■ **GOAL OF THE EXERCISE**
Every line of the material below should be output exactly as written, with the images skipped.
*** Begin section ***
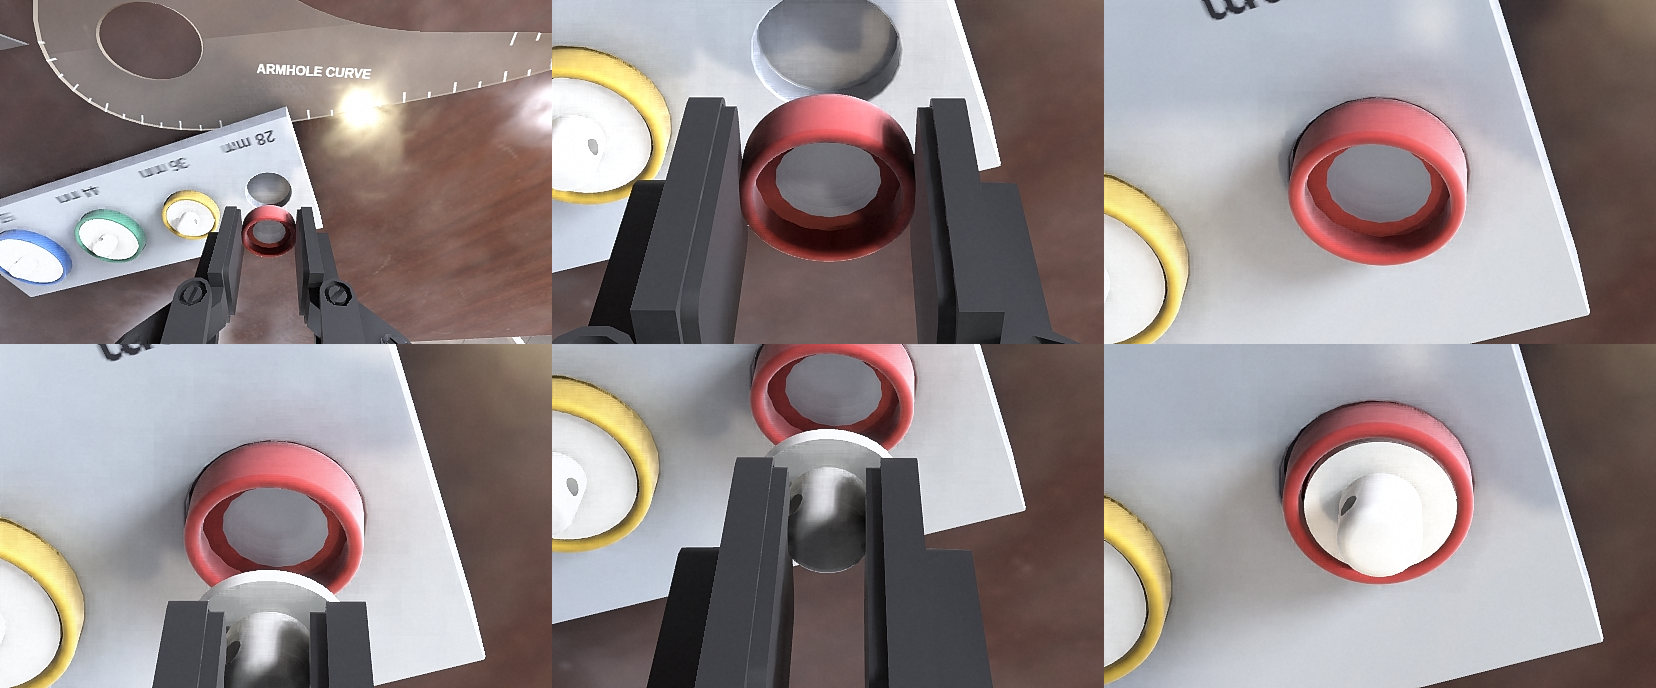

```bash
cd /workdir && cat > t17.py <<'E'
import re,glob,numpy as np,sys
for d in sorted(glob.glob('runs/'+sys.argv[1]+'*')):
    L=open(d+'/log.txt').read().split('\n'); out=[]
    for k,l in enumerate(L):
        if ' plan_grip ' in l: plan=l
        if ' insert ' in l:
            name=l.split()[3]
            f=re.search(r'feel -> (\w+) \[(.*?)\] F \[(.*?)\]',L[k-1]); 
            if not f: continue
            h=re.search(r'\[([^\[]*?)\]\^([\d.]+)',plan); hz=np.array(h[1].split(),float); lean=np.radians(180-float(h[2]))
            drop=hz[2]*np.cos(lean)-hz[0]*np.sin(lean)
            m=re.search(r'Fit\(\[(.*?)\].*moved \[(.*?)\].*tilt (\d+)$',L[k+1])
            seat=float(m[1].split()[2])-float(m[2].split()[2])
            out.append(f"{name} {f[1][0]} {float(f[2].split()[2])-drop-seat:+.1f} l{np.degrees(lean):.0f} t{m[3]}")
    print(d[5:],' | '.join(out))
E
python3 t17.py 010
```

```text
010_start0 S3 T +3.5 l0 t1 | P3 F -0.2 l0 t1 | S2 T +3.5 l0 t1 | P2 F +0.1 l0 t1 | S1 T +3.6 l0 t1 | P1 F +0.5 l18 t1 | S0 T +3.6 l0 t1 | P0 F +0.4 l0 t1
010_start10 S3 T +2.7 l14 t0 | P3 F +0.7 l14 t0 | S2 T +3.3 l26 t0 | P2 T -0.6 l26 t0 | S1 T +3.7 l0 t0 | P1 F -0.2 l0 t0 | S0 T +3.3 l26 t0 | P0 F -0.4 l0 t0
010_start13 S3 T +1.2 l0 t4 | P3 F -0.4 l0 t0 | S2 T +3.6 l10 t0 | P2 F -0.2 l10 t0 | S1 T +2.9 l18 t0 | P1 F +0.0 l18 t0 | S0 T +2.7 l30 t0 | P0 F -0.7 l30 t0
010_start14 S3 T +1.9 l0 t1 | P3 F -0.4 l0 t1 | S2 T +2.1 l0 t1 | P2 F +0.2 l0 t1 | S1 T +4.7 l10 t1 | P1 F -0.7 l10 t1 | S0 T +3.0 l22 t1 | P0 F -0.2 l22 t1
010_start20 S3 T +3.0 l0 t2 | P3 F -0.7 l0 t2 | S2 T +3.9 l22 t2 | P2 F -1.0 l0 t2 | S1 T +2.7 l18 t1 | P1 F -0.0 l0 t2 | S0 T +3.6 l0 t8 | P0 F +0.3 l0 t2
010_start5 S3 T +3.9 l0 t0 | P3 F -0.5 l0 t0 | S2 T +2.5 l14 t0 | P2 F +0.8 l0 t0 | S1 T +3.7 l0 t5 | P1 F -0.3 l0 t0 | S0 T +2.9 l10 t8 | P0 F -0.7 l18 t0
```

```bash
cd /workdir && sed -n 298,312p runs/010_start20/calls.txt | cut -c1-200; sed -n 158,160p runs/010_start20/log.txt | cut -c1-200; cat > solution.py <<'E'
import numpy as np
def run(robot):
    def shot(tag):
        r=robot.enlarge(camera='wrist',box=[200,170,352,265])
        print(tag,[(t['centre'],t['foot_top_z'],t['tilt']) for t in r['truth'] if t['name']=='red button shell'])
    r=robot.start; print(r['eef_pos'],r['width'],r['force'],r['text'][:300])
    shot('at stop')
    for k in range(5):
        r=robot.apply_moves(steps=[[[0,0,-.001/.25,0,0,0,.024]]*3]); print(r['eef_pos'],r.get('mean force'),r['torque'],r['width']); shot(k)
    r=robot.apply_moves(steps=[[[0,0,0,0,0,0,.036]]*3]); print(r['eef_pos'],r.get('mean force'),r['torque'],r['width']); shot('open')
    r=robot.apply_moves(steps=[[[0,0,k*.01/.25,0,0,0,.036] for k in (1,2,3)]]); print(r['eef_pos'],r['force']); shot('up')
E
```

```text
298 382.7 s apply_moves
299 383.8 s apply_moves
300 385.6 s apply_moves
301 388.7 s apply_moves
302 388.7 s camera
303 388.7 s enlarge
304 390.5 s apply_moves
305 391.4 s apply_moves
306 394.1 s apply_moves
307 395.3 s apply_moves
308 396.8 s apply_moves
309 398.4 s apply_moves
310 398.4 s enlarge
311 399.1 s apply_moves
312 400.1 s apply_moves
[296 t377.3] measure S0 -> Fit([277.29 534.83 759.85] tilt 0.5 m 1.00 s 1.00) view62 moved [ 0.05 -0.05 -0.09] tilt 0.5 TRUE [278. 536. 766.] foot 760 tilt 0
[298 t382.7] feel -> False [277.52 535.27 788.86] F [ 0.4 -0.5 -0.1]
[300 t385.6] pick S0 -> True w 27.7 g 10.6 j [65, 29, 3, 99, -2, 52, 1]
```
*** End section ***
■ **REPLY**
```bash
cd /workdir && cat > t17.py <<'E'
import re,glob,numpy as np,sys
for d in sorted(glob.glob('runs/'+sys.argv[1]+'*')):
    L=open(d+'/log.txt').read().split('\n'); out=[]
    for k,l in enumerate(L):
        if ' plan_grip ' in l: plan=l
        if ' insert ' in l:
            name=l.split()[3]
            f=re.search(r'feel -> (\w+) \[(.*?)\] F \[(.*?)\]',L[k-1]); 
            if not f: continue
            h=re.search(r'\[([^\[]*?)\]\^([\d.]+)',plan); hz=np.array(h[1].split(),float); lean=np.radians(180-float(h[2]))
            drop=hz[2]*np.cos(lean)-hz[0]*np.sin(lean)
            m=re.search(r'Fit\(\[(.*?)\].*moved \[(.*?)\].*tilt (\d+)$',L[k+1])
            seat=float(m[1].split()[2])-float(m[2].split()[2])
            out.append(f"{name} {f[1][0]} {float(f[2].split()[2])-drop-seat:+.1f} l{np.degrees(lean):.0f} t{m[3]}")
    print(d[5:],' | '.join(out))
E
python3 t17.py 010
```

```text
010_start0 S3 T +3.5 l0 t1 | P3 F -0.2 l0 t1 | S2 T +3.5 l0 t1 | P2 F +0.1 l0 t1 | S1 T +3.6 l0 t1 | P1 F +0.5 l18 t1 | S0 T +3.6 l0 t1 | P0 F +0.4 l0 t1
010_start10 S3 T +2.7 l14 t0 | P3 F +0.7 l14 t0 | S2 T +3.3 l26 t0 | P2 T -0.6 l26 t0 | S1 T +3.7 l0 t0 | P1 F -0.2 l0 t0 | S0 T +3.3 l26 t0 | P0 F -0.4 l0 t0
010_start13 S3 T +1.2 l0 t4 | P3 F -0.4 l0 t0 | S2 T +3.6 l10 t0 | P2 F -0.2 l10 t0 | S1 T +2.9 l18 t0 | P1 F +0.0 l18 t0 | S0 T +2.7 l30 t0 | P0 F -0.7 l30 t0
010_start14 S3 T +1.9 l0 t1 | P3 F -0.4 l0 t1 | S2 T +2.1 l0 t1 | P2 F +0.2 l0 t1 | S1 T +4.7 l10 t1 | P1 F -0.7 l10 t1 | S0 T +3.0 l22 t1 | P0 F -0.2 l22 t1
010_start20 S3 T +3.0 l0 t2 | P3 F -0.7 l0 t2 | S2 T +3.9 l22 t2 | P2 F -1.0 l0 t2 | S1 T +2.7 l18 t1 | P1 F -0.0 l0 t2 | S0 T +3.6 l0 t8 | P0 F +0.3 l0 t2
010_start5 S3 T +3.9 l0 t0 | P3 F -0.5 l0 t0 | S2 T +2.5 l14 t0 | P2 F +0.8 l0 t0 | S1 T +3.7 l0 t5 | P1 F -0.3 l0 t0 | S0 T +2.9 l10 t8 | P0 F -0.7 l18 t0
```

```bash
cd /workdir && sed -n 298,312p runs/010_start20/calls.txt | cut -c1-200; sed -n 158,160p runs/010_start20/log.txt | cut -c1-200; cat > solution.py <<'E'
import numpy as np
def run(robot):
    def shot(tag):
        r=robot.enlarge(camera='wrist',box=[200,170,352,265])
        print(tag,[(t['centre'],t['foot_top_z'],t['tilt']) for t in r['truth'] if t['name']=='red button shell'])
    r=robot.start; print(r['eef_pos'],r['width'],r['force'],r['text'][:300])
    shot('at stop')
    for k in range(5):
        r=robot.apply_moves(steps=[[[0,0,-.001/.25,0,0,0,.024]]*3]); print(r['eef_pos'],r.get('mean force'),r['torque'],r['width']); shot(k)
    r=robot.apply_moves(steps=[[[0,0,0,0,0,0,.036]]*3]); print(r['eef_pos'],r.get('mean force'),r['torque'],r['width']); shot('open')
    r=robot.apply_moves(steps=[[[0,0,k*.01/.25,0,0,0,.036] for k in (1,2,3)]]); print(r['eef_pos'],r['force']); shot('up')
E
```

```text
298 382.7 s apply_moves
299 383.8 s apply_moves
300 385.6 s apply_moves
301 388.7 s apply_moves
302 388.7 s camera
303 388.7 s enlarge
304 390.5 s apply_moves
305 391.4 s apply_moves
306 394.1 s apply_moves
307 395.3 s apply_moves
308 396.8 s apply_moves
309 398.4 s apply_moves
310 398.4 s enlarge
311 399.1 s apply_moves
312 400.1 s apply_moves
[296 t377.3] measure S0 -> Fit([277.29 534.83 759.85] tilt 0.5 m 1.00 s 1.00) view62 moved [ 0.05 -0.05 -0.09] tilt 0.5 TRUE [278. 536. 766.] foot 760 tilt 0
[298 t382.7] feel -> False [277.52 535.27 788.86] F [ 0.4 -0.5 -0.1]
[300 t385.6] pick S0 -> True w 27.7 g 10.6 j [65, 29, 3, 99, -2, 52, 1]
```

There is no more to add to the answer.